Table 3 Top 20 highest* and lowest* mean CLR OTU for the overall cohort and by age categories, and their linear correlation with age

Linear correlations (Table 3) among the 20 most abundant bacteria ranged from r = − 0.18 to r = 0.10, with 11 (55%) of the correlations achieving statistical significance (uncorrected P < 0.05; bolded). After Bonferroni correction, only 1 (9%) of these remained statistically significant (S. sanguinis, r = − 0.18; corrected P < 0.001). Among the 20 least abundant bacteria, linear correlations ranged from − 0.10 to 0.11. Four (20%) correlations achieved statistical significance (uncorrected P < 0.05; bolded), of which 1 (25%) remained significant after Bonferonni correction (Streptococcus sobrinus, r = 0.11; corrected P < 0.001).

Differences in mean CLR across age categories achieved statistical significance (P < 0.05) for 8 (40%) of the 20 most abundant bacteria, of which only 1 (12.5%) remained significant following Bonferroni correction (S. sanguinis, corrected P < 0.001). Mean CLR differences across age categories among the least abundant bacteria were significant (P < 0.05) for two bacteria, neither of which remained significant after Bonferroni correction.

Table 4 presents the rank ordered mean CLR OTUs for all 267 taxa identified, as well as their linear correlations with age, culture status and Socransky classification. A total of 148 (55.4%) taxa had names previously annotated in the HOMD database, whereas 60 (22.5%) were unnamed and are OTUs potentially identifying new bacteria. In the overall cohort, 117 (43.8%) taxa demonstrated elevated abundance (CLR > 0), the remaining 150 (57.3%) demonstrating reduced abundance (CLR < 0), relative to the overall composition mean. Twenty eight (10.5%) taxa that demonstrated a 8-fold (i.e., 23) or greater elevation in abundance based on mean CLR OTUs. There were 15 (5.6%) taxa with a 8-fold lower abundance relative to the overall composition mean. Of the virulent periodontal pathogens included in Socransky’s classification, [34] only T. forsythia (mean CLR, 1.87) and F. nucleatum (mean CLR, 6.4) had an elevated abundance, whereas T. denticola (mean CLR, − 0.28), P. gingivalis (mean CLR, − 0.56), P. intermedia (mean CLR, − 1.36) were, on average, in lower abundance. Several bacteria associated with healthy periodontium were in higher abundance: S. oralis (mean CLR, 5.5), sanguinis (mean CLR, 3.4), gordonii (mean CLR, 2.8), and intermedius (mean CLR, 2.6); P. micra (mean CLR, 3.0).

Table 4 Mean CLR OTUs for each of 267 bacterial species in the overall cohort and by age categories, and its linear correlation with age

Among all 1219 women (Table 4), Pearson correlations ranged from r = − 0.18 to r = 0.18. Eighty two (31%) taxa were significantly correlated with age (uncorrected P < 0.05; bolded), of which 28 (34.2%) remained significant after Bonferroni correction. The largest positive correlation was with Oribacterium sp._oral_taxon 078 (r = 0.18; corrected P < 0.001); the most negative correlation was with Strep. sanguinis (r = − 0.18; corrected P < .001). Correlations between established pathogenic bacteria from Socransky’s complex [34] and age were of weak (T. denticola, r = − 0.04; P. gingivalis, r = 0.03; F. nucleatum, r = 0.03) to moderate (Fusobacterium nucleatum polymorphum, r = − 0.10; T. forsythia, r = 0.10) magnitude. Bacteria associated with healthy periodontium were correlated with age on a similar (S. oralis, r = − 0.10; intermedius r = − 0.10; mutans, r = 0.10) or somewhat stronger (S. sanguinis, r = − 0.16) magnitude.
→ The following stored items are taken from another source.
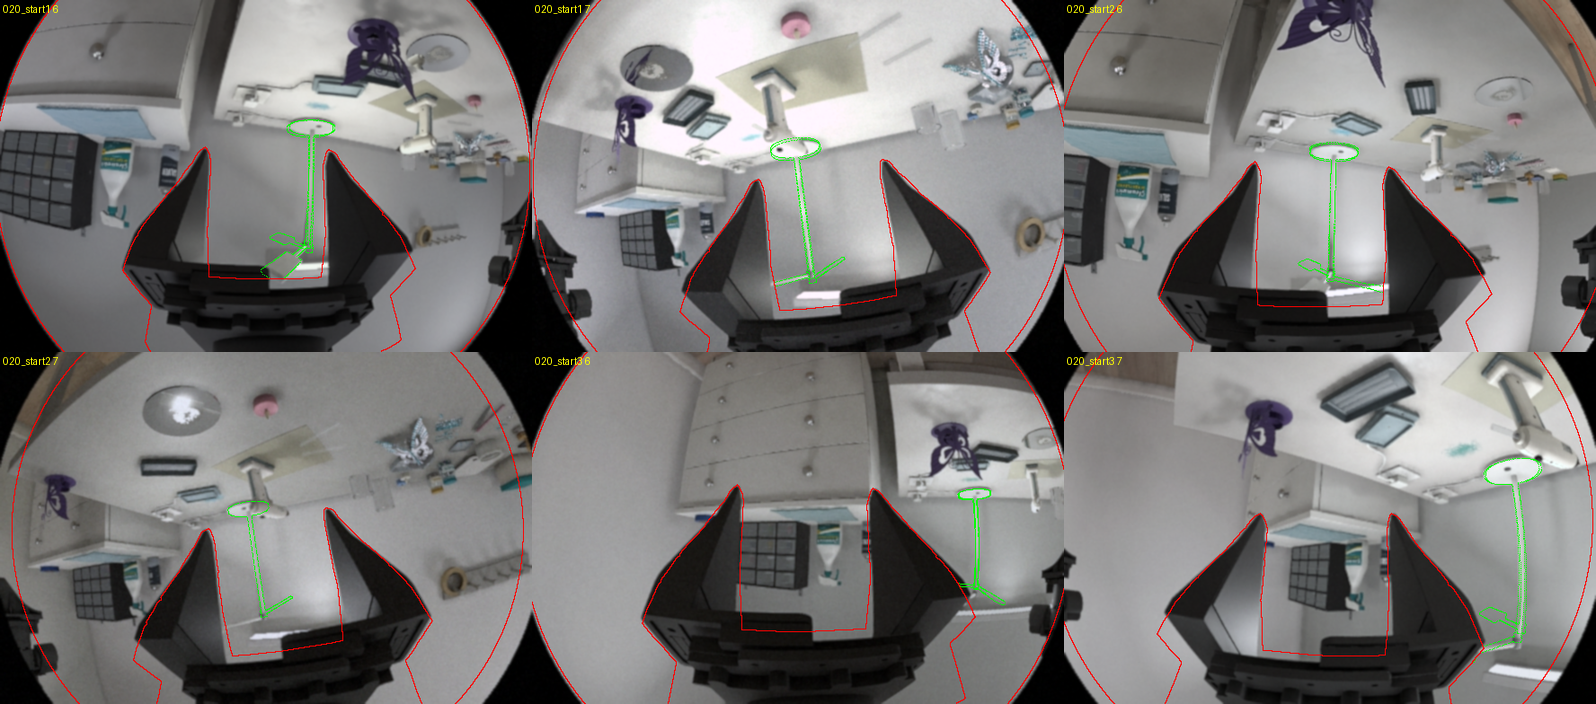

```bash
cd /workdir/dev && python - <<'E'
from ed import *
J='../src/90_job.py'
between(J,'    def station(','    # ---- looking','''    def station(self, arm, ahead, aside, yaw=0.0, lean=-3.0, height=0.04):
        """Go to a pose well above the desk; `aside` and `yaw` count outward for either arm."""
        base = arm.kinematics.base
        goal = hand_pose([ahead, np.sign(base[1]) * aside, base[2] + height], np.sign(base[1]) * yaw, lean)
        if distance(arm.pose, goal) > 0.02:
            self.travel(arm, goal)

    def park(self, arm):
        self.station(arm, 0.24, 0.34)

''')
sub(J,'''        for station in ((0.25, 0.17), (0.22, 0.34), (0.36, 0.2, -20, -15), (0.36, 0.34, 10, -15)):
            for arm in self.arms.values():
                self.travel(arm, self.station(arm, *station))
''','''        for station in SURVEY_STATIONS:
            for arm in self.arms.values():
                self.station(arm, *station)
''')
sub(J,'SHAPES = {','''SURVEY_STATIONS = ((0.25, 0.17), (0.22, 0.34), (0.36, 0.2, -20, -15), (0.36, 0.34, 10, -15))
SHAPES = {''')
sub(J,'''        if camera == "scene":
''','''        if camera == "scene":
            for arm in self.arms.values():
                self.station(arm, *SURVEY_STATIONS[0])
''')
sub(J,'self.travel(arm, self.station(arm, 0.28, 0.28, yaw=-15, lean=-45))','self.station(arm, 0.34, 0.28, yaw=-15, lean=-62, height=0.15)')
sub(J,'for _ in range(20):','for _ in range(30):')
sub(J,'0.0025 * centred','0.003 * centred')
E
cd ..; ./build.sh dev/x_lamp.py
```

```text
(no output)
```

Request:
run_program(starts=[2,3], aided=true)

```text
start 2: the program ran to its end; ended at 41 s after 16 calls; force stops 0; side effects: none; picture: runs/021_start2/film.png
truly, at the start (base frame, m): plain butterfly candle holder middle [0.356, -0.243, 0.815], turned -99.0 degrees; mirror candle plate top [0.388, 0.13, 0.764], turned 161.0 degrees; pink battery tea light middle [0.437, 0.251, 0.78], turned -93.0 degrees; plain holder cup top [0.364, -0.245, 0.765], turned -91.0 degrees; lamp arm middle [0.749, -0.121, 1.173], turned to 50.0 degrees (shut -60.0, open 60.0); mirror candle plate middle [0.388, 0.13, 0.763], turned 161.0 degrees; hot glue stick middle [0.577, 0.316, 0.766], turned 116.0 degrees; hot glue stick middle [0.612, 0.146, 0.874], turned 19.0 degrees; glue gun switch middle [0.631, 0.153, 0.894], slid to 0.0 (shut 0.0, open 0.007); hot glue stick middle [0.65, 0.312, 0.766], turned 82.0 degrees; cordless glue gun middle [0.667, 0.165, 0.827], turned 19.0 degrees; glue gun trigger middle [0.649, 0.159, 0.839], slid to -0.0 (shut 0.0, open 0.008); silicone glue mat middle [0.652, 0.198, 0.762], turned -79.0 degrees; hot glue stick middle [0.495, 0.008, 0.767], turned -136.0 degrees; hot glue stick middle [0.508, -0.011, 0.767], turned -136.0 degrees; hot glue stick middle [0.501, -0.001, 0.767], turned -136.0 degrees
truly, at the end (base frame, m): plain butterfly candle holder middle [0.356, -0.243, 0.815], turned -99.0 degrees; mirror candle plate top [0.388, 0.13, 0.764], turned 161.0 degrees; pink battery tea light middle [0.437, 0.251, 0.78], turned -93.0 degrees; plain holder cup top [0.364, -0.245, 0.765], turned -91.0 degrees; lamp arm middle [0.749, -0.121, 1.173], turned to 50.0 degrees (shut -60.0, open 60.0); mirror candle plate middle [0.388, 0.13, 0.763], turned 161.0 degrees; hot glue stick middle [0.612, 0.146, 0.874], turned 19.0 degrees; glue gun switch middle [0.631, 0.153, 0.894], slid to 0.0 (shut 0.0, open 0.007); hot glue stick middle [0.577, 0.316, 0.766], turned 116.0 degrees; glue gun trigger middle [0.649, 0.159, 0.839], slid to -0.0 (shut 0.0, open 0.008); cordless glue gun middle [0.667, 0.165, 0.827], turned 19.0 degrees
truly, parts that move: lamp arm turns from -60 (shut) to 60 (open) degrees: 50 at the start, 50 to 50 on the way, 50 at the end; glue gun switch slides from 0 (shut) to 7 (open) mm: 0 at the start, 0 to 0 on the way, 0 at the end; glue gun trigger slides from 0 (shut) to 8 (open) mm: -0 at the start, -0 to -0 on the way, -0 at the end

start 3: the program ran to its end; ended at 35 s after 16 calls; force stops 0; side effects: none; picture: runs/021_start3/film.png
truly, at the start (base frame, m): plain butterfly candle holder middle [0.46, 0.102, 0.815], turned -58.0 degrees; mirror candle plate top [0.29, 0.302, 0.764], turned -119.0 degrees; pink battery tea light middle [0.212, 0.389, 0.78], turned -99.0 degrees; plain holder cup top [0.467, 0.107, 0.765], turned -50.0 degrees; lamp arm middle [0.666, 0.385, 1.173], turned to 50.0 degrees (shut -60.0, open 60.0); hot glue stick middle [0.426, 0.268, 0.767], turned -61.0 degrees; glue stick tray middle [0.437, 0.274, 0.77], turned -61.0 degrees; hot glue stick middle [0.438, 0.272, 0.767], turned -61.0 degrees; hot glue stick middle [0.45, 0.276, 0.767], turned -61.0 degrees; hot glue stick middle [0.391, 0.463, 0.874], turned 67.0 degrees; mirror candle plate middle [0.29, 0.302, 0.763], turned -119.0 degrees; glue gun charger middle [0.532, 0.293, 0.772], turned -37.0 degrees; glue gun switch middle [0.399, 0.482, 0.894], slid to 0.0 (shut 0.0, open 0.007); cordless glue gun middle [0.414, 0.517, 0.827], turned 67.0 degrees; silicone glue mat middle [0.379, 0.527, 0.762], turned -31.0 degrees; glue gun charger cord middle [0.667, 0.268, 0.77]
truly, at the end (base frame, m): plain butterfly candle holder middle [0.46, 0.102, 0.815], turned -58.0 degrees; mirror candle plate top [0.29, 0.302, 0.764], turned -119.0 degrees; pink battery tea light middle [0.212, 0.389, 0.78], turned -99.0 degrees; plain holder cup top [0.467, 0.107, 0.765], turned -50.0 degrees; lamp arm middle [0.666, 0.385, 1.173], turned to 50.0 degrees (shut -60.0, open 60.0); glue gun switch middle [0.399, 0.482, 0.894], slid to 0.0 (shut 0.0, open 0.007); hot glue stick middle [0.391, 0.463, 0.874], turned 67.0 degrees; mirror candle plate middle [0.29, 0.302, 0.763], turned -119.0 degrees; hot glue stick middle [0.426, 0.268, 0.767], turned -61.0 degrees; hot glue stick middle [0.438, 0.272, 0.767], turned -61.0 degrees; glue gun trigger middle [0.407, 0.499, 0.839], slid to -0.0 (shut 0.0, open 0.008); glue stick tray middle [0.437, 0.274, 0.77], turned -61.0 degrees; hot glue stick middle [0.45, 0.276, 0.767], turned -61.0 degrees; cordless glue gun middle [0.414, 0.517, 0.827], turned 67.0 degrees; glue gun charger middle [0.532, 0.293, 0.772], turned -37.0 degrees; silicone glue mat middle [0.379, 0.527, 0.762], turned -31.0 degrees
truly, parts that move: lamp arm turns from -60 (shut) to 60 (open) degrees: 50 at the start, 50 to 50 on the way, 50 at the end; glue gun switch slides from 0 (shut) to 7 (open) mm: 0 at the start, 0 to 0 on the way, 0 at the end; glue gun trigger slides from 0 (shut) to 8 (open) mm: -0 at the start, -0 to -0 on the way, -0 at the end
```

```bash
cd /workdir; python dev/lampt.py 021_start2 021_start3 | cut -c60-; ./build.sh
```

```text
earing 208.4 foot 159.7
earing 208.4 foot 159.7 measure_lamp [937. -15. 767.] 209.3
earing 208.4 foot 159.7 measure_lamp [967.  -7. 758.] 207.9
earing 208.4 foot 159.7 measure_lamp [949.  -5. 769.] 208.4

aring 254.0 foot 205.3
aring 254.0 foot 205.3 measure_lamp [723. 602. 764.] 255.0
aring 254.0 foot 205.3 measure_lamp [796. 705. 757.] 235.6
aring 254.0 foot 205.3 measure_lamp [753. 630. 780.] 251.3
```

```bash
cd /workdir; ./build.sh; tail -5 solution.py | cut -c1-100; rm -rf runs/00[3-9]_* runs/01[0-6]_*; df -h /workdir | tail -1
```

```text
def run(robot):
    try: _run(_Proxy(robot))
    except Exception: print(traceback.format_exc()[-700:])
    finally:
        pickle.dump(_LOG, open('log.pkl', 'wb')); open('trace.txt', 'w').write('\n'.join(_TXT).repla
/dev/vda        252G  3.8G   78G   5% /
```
Ninety (33.7%) bacteria were observed to be significantly different across age categories (uncorrected P < 0.05; bolded in Table 4), of which 12 (13.3%) remained significant after Bonferroni correction (corrected P < 0.05). Fig. 5 presents box-and-whisker plots depicting the variability of CLR OTUs for the 12 bacteria that were significantly different across age groups (corrected P < 0.001). Of these 12 bacteria, 7 were significantly higher in older than younger women; whilst the remaining 5 were higher in the younger women. Bifidobacterium dentium showed the greatest difference (0.73 CLR OTU units) between age groups among the bacteria observed to be higher in older women, whereas S. sanguinis showed the largest difference (1.19 CLR OTU units) between age groups for bacteria higher in younger women.

Fig. 5
figure 5

Box plots of mean CLR OTUs that differed between age categories (corrected P < 0.05). Box reflects the 25th, 50th, and 75th percentile CLR OTU; whiskers reflect the range of CLR OTU

Tables 5 and 6 present additional measures used in previous studies to characterize the oral microbiome. Relative abundance for the overall cohort and according to age categories is shown in Table 5, ranked high to low, with dashed lines denoting the top 20 taxa. V. dispar demonstrated the highest relative abundance (mean, 8.9%), and the remaining bacterial order is quite similar to the top 20 when ordered according to CLR mean OTU (Table 2). Patterns of relative abundance across age categories also were generally comparable to those observed for CLR mean OTUs. Bacterial prevalence (present at any abundance) is shown in Table 6, for which a slightly different ordering is noted for the top 20 most prevalent bacteria compared to those ordered on CLR OTU or relative abundance. There were 12 (4.5%) bacteria prevalent at 99% or higher and 3 (1.1%) present in all samples (S. oralis, V. dispar and parvula). Differences in prevalence across age categories were modest. Among all women, prevalence of established pathogenic bacteria in Socransky’s complex was 86.8, 82.9 56.6, and 55.1% for F. nucleatum, T. forsythia, T. denticola, and P. gingivalis, respectively. Prevalence of T. forsythia did not vary consistently with age, whereas prevalence of F. nucleatum and T. denticola tended to decline with age and P. gingivalis tended to increase with age.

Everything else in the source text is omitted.